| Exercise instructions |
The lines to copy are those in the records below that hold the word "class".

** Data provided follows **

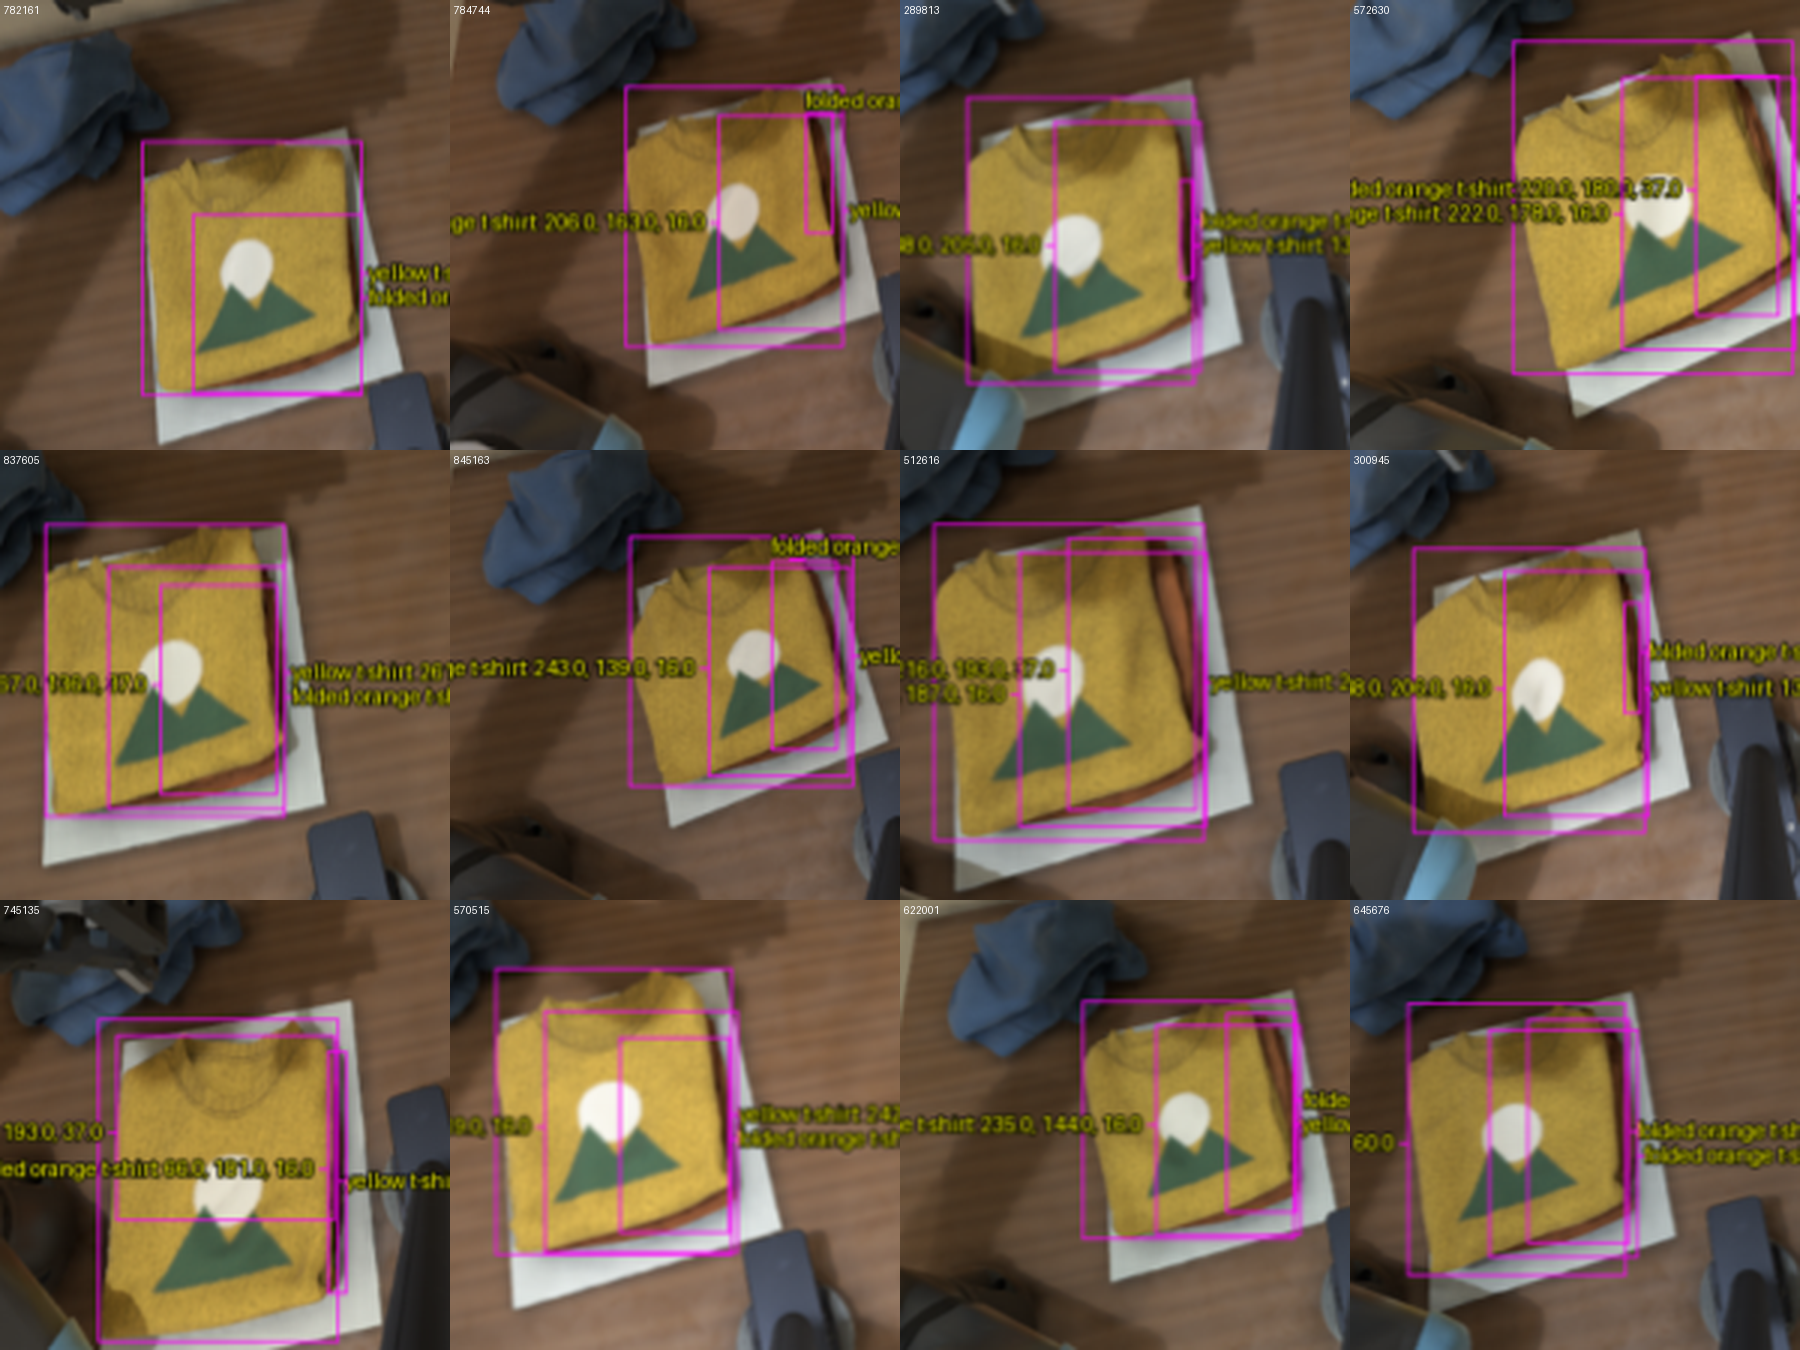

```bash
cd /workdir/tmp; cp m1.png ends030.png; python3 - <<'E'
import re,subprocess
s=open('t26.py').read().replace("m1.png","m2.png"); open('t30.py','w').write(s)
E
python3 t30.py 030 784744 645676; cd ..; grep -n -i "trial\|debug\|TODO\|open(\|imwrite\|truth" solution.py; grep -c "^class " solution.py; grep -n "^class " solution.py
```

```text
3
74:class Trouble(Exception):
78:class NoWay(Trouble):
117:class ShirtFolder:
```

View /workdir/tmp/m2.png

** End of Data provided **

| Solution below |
python3 t30.py 030 784744 645676; cd ..; grep -n -i "trial\|debug\|TODO\|open(\|imwrite\|truth" solution.py; grep -c "^class " solution.py; grep -n "^class " solution.py
74:class Trouble(Exception):
78:class NoWay(Trouble):
117:class ShirtFolder:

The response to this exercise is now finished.